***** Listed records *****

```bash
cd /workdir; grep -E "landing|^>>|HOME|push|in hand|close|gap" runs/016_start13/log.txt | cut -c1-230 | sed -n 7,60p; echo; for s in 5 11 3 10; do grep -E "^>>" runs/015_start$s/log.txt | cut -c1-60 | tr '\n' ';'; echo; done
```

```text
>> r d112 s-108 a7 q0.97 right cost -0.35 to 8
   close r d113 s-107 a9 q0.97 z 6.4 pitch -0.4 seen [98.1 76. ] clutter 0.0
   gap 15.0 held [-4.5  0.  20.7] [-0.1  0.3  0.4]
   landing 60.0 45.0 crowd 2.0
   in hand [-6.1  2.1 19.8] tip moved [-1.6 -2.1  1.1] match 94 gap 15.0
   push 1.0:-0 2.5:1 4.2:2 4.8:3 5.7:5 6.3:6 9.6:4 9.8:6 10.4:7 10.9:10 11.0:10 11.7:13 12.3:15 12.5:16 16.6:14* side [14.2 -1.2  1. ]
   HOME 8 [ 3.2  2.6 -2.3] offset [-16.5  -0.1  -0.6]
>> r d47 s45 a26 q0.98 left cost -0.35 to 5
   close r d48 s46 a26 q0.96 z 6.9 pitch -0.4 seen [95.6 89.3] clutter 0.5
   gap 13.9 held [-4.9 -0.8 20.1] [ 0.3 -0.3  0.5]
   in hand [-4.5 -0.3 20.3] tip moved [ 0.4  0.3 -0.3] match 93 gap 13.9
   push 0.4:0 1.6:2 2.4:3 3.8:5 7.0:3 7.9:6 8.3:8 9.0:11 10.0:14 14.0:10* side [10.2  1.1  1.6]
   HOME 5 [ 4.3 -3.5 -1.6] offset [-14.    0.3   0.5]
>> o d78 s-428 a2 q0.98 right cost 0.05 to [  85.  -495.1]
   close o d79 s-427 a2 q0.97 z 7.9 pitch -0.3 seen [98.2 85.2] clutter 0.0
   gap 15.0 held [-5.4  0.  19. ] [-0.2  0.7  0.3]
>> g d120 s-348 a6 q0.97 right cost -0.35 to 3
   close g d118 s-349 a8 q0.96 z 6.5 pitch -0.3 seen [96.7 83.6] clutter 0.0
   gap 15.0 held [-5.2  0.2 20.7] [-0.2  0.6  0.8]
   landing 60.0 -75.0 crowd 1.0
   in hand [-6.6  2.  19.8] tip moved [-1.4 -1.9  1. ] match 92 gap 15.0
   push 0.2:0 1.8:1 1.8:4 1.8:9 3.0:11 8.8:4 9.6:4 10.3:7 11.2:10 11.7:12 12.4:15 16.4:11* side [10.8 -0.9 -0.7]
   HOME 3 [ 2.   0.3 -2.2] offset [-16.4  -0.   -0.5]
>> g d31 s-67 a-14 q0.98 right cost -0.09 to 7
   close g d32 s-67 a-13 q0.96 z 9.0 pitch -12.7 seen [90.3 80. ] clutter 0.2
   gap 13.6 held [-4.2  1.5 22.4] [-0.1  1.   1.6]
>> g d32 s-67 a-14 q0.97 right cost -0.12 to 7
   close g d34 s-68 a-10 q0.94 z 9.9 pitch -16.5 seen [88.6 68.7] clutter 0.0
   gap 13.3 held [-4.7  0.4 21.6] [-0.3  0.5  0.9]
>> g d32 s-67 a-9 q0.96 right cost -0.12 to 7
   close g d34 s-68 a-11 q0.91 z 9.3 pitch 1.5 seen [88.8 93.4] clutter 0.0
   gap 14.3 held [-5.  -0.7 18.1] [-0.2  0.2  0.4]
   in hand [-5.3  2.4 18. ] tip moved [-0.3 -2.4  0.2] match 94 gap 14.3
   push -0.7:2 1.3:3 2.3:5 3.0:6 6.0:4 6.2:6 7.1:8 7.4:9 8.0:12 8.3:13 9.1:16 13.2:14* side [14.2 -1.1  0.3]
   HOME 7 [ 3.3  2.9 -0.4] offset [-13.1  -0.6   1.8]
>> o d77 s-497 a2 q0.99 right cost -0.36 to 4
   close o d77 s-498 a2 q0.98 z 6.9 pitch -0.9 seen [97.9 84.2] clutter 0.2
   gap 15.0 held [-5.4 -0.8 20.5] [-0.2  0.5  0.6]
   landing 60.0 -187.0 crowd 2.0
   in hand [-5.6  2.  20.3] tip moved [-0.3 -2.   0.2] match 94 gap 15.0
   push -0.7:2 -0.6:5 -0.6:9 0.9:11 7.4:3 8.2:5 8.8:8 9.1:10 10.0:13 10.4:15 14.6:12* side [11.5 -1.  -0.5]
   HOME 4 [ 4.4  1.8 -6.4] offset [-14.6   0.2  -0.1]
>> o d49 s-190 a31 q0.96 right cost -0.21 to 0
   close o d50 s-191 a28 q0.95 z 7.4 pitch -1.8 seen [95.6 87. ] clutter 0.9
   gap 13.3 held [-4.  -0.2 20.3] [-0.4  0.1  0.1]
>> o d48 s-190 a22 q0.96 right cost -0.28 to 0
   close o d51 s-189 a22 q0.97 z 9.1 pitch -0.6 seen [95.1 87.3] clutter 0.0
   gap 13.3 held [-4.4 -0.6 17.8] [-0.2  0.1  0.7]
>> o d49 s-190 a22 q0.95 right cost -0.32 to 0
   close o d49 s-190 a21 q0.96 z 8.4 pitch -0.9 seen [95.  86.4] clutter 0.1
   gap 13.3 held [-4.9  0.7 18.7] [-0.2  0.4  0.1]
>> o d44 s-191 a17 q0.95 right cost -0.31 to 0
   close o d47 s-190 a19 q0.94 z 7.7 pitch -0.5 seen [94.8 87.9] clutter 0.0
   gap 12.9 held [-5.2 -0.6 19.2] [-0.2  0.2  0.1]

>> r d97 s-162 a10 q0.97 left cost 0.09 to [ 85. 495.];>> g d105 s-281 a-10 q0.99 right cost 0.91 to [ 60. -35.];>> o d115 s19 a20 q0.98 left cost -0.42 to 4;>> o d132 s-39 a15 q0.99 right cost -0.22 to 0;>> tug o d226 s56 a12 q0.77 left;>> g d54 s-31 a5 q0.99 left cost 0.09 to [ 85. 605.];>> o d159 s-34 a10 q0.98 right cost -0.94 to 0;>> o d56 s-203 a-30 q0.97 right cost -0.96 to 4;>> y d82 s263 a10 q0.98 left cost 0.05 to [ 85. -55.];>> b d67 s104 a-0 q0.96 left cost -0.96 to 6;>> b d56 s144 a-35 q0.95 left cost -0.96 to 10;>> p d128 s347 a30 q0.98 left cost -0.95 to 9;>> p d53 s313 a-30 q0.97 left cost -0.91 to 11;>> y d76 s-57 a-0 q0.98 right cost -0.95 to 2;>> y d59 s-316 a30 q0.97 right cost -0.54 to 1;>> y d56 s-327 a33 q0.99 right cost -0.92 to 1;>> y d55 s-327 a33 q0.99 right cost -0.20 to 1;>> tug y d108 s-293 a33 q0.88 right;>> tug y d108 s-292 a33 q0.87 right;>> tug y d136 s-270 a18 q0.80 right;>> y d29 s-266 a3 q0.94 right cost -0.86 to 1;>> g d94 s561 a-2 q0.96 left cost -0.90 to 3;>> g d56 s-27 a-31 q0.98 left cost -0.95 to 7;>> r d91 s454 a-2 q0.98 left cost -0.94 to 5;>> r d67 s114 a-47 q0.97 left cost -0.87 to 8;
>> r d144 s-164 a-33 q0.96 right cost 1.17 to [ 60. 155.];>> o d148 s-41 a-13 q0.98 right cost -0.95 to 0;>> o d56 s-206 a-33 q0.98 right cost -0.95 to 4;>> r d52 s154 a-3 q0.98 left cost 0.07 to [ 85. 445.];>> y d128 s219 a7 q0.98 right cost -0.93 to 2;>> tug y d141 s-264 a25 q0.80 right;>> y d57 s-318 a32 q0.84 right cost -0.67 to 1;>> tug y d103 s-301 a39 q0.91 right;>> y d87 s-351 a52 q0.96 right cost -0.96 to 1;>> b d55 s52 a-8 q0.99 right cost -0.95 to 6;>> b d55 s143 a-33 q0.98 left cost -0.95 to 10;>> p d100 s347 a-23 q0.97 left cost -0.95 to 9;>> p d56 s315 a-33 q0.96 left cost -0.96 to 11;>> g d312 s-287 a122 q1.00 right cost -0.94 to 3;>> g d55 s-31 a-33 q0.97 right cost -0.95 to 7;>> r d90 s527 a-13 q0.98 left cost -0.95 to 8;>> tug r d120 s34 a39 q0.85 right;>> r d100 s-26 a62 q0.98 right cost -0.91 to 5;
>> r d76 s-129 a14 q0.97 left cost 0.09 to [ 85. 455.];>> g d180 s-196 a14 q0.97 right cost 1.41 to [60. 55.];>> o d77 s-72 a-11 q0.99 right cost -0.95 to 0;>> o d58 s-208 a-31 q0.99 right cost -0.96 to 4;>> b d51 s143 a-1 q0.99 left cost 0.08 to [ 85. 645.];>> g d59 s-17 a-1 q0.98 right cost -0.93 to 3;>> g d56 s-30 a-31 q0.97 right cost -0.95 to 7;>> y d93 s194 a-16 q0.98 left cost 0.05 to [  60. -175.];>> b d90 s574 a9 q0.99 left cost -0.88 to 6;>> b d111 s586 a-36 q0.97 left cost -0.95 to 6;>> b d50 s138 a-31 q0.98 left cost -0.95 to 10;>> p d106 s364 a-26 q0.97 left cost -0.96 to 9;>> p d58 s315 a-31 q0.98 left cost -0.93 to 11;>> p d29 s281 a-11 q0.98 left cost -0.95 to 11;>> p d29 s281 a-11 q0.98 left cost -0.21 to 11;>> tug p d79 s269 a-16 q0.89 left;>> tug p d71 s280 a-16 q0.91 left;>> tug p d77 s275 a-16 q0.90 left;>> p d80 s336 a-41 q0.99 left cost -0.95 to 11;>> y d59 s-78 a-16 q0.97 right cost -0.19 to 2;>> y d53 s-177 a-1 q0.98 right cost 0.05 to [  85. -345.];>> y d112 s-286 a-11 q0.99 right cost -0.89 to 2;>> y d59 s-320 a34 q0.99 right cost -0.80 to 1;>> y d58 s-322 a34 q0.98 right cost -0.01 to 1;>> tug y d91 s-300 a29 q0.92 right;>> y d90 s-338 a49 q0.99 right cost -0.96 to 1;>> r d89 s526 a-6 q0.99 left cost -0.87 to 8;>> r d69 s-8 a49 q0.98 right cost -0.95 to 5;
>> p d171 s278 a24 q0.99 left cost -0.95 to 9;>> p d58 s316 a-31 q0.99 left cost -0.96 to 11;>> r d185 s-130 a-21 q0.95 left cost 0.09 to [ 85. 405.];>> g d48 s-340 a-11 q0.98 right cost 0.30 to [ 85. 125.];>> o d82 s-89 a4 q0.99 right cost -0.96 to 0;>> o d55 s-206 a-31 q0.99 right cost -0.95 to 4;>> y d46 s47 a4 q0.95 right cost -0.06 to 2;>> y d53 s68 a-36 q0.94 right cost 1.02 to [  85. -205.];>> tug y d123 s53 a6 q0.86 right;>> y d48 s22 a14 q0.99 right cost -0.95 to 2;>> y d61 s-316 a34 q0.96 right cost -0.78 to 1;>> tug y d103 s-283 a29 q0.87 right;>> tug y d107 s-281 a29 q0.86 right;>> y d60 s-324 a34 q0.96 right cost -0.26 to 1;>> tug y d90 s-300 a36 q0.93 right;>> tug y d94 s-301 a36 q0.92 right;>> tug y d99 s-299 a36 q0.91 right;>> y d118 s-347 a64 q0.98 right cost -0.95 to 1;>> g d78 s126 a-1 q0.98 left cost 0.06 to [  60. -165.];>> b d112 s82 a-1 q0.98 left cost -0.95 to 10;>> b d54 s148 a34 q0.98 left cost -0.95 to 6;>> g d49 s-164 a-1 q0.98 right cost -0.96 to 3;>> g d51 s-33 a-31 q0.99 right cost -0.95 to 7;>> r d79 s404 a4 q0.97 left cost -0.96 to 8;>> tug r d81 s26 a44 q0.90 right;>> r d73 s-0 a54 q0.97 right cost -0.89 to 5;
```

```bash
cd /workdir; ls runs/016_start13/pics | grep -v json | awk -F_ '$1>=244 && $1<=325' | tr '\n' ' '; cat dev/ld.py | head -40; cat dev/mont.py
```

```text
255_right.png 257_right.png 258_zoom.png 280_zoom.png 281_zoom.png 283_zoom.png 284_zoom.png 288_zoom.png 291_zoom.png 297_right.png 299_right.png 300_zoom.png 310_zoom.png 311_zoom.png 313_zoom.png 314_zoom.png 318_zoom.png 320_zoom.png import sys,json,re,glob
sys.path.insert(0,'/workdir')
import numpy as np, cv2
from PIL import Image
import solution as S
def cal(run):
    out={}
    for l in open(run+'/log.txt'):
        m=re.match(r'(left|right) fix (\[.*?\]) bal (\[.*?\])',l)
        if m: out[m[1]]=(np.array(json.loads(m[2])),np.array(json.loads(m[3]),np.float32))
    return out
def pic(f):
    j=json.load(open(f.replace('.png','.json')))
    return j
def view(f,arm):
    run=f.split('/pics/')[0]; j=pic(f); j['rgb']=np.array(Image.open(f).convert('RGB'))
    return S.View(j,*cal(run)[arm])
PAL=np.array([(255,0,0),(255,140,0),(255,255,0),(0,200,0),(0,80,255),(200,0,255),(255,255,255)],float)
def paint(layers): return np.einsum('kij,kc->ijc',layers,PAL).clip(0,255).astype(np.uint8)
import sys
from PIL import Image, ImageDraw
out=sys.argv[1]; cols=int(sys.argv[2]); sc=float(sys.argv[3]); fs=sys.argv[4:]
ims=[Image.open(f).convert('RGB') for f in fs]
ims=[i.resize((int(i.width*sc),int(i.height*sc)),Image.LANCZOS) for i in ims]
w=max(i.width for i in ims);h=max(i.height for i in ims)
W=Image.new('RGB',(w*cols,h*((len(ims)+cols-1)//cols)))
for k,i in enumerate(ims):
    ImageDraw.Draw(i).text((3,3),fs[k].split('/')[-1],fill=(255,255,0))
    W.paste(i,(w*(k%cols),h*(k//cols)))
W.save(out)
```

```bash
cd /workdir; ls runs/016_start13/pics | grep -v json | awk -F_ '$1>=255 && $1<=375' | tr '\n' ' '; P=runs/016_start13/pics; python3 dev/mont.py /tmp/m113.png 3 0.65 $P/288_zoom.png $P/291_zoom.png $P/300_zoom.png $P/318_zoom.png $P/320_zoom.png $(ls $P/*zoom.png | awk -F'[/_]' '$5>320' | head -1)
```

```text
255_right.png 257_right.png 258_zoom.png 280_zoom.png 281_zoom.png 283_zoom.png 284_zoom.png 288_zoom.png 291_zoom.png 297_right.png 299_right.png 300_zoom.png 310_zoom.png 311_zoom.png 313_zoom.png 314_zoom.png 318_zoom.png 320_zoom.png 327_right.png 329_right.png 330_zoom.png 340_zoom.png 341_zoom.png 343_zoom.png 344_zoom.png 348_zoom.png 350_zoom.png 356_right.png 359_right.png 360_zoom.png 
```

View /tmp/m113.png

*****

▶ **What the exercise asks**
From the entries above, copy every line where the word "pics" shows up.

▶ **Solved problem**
cd /workdir; ls runs/016_start13/pics | grep -v json | awk -F_ '$1>=244 && $1<=325' | tr '\n' ' '; cat dev/ld.py | head -40; cat dev/mont.py
    run=f.split('/pics/')[0]; j=pic(f); j['rgb']=np.array(Image.open(f).convert('RGB'))
cd /workdir; ls runs/016_start13/pics | grep -v json | awk -F_ '$1>=255 && $1<=375' | tr '\n' ' '; P=runs/016_start13/pics; python3 dev/mont.py /tmp/m113.png 3 0.65 $P/288_zoom.png $P/291_zoom.png $P/300_zoom.png $P/318_zoom.png $P/320_zoom.png $(ls $P/*zoom.png | awk -F'[/_]' '$5>320' | head -1)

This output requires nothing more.